O avanço da tecnologia nas últimas décadas tem sido incontestável. Acompanhamos a transformação digital de setores, a consolidação de ecossistemas de inovação e o crescimento de iniciativas voltadas à diversidade e inclusão. Porém, para quem é mulher e pessoa LGBTQIA+, essa evolução convive com barreiras estruturais que pouco se alteraram no tempo.
No recorte de gênero, os desafios como mulher são constantes na vida profissional. Minha trajetória foi criada moldando comportamentos e aparências para caber em espaços corporativos majoritariamente masculinos. Para ser levada a sério, precisei adotar uma postura que camuflasse “fragilidades” e reforçasse uma presença inflexível, traços associados à liderança masculina. Não era apenas sobre como me vestia ou falava, mas sobre o quanto eu podia compartilhar de mim mesma.
Com relação à identidade LGBTQIA+, senti falta de ter um espaço confortável para compartilhar mais. Por muitas vezes, optei por silenciar aspectos da minha vida pessoal, como o fato de ser casada com uma mulher, temendo o julgamento ou o desinteresse em ambientes profissionais.

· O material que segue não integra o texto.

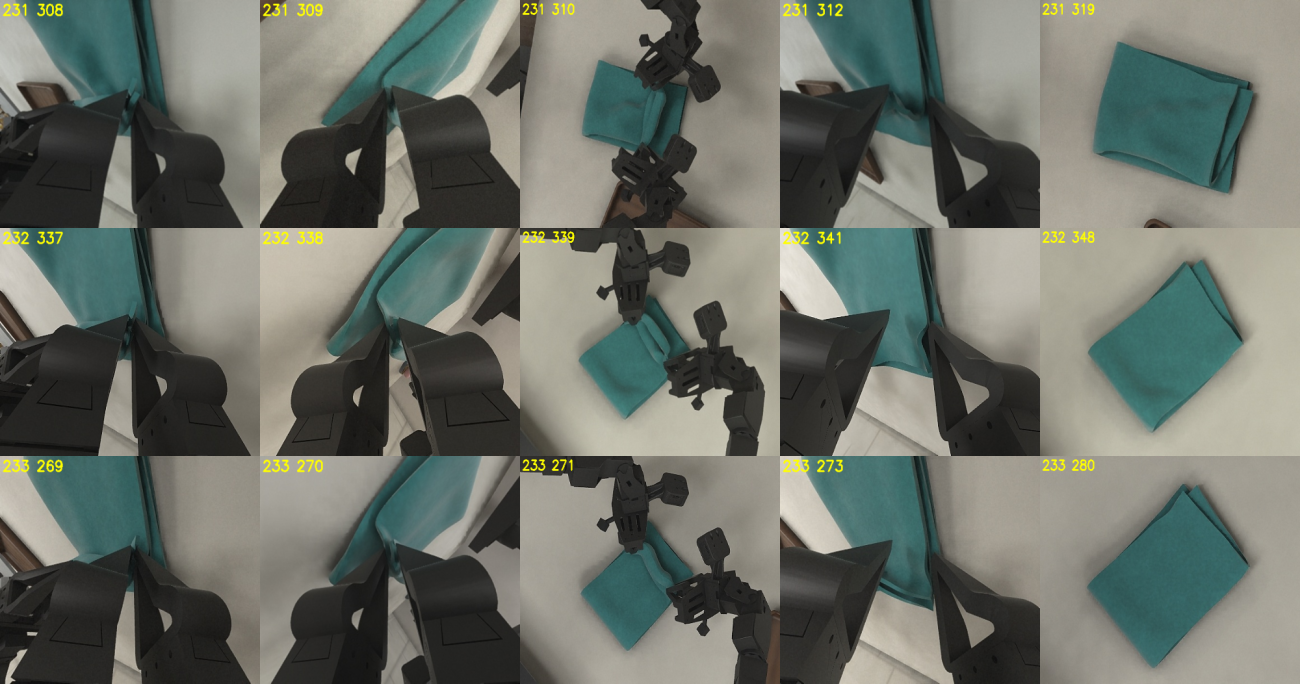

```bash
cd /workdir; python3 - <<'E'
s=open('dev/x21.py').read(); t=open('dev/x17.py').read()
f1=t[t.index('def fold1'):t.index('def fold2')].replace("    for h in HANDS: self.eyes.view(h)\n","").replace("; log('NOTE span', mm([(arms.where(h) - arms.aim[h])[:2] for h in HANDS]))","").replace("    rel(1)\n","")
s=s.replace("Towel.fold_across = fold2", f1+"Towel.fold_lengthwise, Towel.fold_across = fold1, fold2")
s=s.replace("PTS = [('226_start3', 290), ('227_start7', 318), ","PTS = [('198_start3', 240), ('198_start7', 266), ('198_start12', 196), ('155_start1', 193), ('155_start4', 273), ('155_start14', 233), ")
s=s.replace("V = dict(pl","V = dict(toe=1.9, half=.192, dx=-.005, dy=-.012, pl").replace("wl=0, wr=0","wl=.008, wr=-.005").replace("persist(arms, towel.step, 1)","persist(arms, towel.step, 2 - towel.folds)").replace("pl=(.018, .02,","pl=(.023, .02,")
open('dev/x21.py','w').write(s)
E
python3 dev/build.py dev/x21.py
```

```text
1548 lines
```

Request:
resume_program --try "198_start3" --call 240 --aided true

Essa autocensura revela o quanto ainda operamos dentro de uma lógica que exige padrões heteronormativos. Isso se expressa no modo como líderes LGBTQIA+ são ouvidos em reuniões, no espaço que ocupam nas tomadas de decisão, ou na forma sutil como suas competências são postas em dúvida.
A identidade que carrego resulta em barreiras que às vezes não são percebidas de forma consciente. Já vivi momentos em que percebi desinteresse dos ouvintes em uma reunião após mencionar minha sexualidade, como se o fato de não ser mais uma mulher disponível para aquele ambiente majoritariamente masculino diminuísse a atenção. Em outros, minha posição como sócia e co-CEO foi colocada em cheque apenas por ser uma mulher. É um constante estado de alerta ao ambiente, fazendo leituras frequentes e medindo nosso jeito de ser.
Eu reconheço os avanços: a diversidade entrou na pauta de muitas empresas. Há iniciativas relevantes, políticas de inclusão e uma atenção à representatividade. Mas, isso ainda é um recorte. Em muitas companhias com estruturas mais tradicionais, moldar-se a uma identidade heteronormativa ainda é uma expectativa.
É necessário admitir que boa parte desse movimento de inclusão é superficial: basta o menor sinal de queda no desempenho econômico para que os orçamentos sejam cortados. Num mundo ideal, esses programas seriam iniciativas mais perenes e tidas como essenciais ao ecossistema.
Faço parte de um pequeno grupo de fundadoras LGBTQIA+ e escolhi construir uma cultura organizacional em que a autenticidade é um valor e não um risco. Mas sei que não é a realidade da maioria, e precisamos de mais ações sistêmicas que promovam ambientes seguros e equitativos.
Aos jovens LGBTQIA+ que desejam empreender ou entrar no setor de tecnologia, deixo um conselho: a autenticidade é uma força. Esconder quem você é pode até abrir algumas portas no curto prazo, mas nunca sustentará uma trajetória plena.
A tecnologia tem o poder de transformar e isso precisa incluir todas as vozes, especialmente aquelas que historicamente foram silenciadas. A diversidade não é uma questão de imagem. É uma questão de desempenho, de inovação e de futuro.
O editor, Michael França, pede para que cada participante do espaço “Políticas e Justiça” da Folha de S. Paulo sugira uma música aos leitores. Nesse texto, a escolhida por Nicole Franco foi “Si Jamais J’oublie”, da cantora francesa Zaz.